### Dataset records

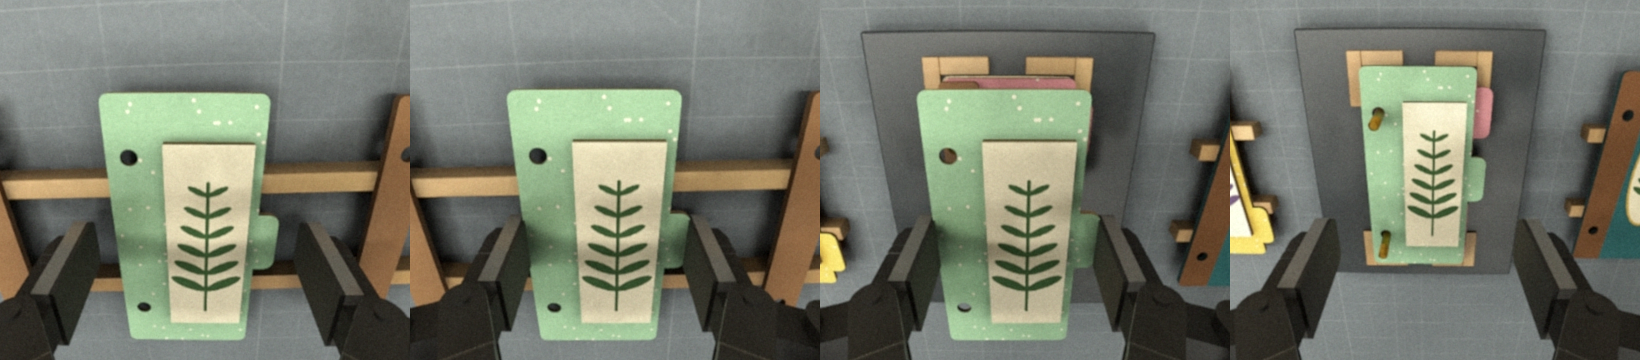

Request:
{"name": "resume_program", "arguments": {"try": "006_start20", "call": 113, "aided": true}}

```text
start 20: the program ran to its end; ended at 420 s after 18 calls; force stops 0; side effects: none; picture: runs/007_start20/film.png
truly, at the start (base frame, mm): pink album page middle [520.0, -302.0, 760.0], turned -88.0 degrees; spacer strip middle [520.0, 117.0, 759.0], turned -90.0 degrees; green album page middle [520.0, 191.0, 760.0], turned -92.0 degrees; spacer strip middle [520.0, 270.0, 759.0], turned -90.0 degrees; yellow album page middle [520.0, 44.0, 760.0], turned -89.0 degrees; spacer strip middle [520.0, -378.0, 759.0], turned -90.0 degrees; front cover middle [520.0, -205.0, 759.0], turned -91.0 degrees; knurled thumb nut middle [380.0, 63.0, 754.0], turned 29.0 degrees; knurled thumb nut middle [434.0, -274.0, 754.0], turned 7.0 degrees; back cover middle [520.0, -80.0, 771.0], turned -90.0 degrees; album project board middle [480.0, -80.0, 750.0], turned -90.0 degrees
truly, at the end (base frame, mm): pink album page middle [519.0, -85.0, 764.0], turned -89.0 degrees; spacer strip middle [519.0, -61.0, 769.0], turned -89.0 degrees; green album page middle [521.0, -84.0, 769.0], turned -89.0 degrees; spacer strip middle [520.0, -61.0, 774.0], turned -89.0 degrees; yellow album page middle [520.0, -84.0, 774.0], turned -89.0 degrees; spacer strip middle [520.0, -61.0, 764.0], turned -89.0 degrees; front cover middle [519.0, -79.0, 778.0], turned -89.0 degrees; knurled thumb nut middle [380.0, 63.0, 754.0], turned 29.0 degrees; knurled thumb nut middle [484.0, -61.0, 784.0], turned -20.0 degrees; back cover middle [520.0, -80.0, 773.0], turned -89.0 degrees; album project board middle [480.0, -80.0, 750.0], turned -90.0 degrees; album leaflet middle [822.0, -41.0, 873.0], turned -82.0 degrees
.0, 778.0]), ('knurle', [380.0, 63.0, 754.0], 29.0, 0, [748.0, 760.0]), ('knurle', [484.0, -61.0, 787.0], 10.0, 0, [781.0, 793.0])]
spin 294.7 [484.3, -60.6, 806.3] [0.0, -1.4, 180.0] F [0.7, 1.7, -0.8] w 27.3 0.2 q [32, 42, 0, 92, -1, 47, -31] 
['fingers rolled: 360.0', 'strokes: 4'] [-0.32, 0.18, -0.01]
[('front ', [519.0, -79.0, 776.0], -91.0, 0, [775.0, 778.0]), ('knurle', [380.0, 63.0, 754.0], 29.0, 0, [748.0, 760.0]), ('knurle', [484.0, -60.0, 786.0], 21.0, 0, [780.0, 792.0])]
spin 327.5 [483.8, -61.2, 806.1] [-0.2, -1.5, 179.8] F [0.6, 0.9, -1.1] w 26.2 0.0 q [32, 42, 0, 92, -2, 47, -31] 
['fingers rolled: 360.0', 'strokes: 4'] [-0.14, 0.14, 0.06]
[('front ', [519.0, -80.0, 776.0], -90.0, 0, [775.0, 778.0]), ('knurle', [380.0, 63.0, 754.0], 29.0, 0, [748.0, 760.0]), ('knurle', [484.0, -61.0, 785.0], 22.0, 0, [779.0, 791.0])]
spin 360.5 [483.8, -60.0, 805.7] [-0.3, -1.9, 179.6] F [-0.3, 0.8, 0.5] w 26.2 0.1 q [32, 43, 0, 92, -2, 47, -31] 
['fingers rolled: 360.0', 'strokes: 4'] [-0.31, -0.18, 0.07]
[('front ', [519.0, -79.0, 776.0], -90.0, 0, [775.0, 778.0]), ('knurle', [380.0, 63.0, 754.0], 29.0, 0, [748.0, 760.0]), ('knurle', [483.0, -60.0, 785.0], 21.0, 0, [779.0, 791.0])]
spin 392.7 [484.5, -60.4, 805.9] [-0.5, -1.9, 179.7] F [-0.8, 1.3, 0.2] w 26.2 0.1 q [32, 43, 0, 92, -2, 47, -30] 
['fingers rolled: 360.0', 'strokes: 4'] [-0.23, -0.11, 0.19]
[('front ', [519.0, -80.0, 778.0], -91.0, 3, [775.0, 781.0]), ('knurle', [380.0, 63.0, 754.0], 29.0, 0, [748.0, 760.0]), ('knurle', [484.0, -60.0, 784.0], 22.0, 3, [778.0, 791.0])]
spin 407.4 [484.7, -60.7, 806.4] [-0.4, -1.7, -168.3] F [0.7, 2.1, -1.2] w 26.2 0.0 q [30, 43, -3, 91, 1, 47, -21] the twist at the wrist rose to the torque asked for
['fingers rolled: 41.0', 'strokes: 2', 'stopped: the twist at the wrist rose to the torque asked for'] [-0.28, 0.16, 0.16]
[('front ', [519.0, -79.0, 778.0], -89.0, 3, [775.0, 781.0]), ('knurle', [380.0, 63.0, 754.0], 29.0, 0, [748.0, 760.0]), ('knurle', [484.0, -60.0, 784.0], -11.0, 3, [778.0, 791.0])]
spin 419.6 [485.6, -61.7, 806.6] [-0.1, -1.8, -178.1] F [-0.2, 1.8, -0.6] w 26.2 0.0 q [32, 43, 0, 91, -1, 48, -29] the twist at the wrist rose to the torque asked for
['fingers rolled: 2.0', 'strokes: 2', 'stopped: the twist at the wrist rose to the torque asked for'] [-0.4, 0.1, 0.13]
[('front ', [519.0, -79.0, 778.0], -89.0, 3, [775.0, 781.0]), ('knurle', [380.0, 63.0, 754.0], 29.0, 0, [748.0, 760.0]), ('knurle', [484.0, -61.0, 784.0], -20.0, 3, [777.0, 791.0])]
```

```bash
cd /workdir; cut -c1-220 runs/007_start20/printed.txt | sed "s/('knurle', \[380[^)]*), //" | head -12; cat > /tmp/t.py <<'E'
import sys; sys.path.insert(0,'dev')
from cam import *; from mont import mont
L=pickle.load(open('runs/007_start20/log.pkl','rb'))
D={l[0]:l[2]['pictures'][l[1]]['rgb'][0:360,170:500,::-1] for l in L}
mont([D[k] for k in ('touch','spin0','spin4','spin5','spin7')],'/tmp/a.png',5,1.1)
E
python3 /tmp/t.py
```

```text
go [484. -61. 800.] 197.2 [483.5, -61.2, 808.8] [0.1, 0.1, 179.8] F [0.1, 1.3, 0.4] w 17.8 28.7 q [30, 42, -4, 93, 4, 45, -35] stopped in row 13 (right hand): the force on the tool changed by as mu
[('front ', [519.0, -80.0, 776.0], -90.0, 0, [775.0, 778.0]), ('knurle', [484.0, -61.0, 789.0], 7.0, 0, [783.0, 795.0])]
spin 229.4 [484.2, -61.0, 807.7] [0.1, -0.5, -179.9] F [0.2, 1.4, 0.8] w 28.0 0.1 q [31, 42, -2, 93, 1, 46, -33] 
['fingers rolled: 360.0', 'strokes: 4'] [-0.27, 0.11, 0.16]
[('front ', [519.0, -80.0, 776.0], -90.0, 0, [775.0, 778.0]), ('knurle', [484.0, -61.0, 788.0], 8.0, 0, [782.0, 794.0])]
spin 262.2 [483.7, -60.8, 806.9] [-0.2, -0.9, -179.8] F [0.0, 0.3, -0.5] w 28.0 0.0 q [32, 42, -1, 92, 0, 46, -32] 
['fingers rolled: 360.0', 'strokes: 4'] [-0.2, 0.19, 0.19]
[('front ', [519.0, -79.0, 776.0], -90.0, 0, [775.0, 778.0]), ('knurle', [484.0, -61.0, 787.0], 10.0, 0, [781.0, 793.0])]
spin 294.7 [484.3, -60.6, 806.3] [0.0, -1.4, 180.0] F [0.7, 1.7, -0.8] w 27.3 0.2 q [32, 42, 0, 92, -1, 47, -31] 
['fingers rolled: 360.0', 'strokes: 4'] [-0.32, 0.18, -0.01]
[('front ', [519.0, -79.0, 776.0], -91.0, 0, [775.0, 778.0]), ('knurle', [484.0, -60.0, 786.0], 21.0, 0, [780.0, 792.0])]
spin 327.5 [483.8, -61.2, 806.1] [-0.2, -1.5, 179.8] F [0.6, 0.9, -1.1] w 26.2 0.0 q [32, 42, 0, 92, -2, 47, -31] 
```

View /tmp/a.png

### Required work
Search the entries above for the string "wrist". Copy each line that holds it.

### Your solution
spin 407.4 [484.7, -60.7, 806.4] [-0.4, -1.7, -168.3] F [0.7, 2.1, -1.2] w 26.2 0.0 q [30, 43, -3, 91, 1, 47, -21] the twist at the wrist rose to the torque asked for
['fingers rolled: 41.0', 'strokes: 2', 'stopped: the twist at the wrist rose to the torque asked for'] [-0.28, 0.16, 0.16]
spin 419.6 [485.6, -61.7, 806.6] [-0.1, -1.8, -178.1] F [-0.2, 1.8, -0.6] w 26.2 0.0 q [32, 43, 0, 91, -1, 48, -29] the twist at the wrist rose to the torque asked for
['fingers rolled: 2.0', 'strokes: 2', 'stopped: the twist at the wrist rose to the torque asked for'] [-0.4, 0.1, 0.13]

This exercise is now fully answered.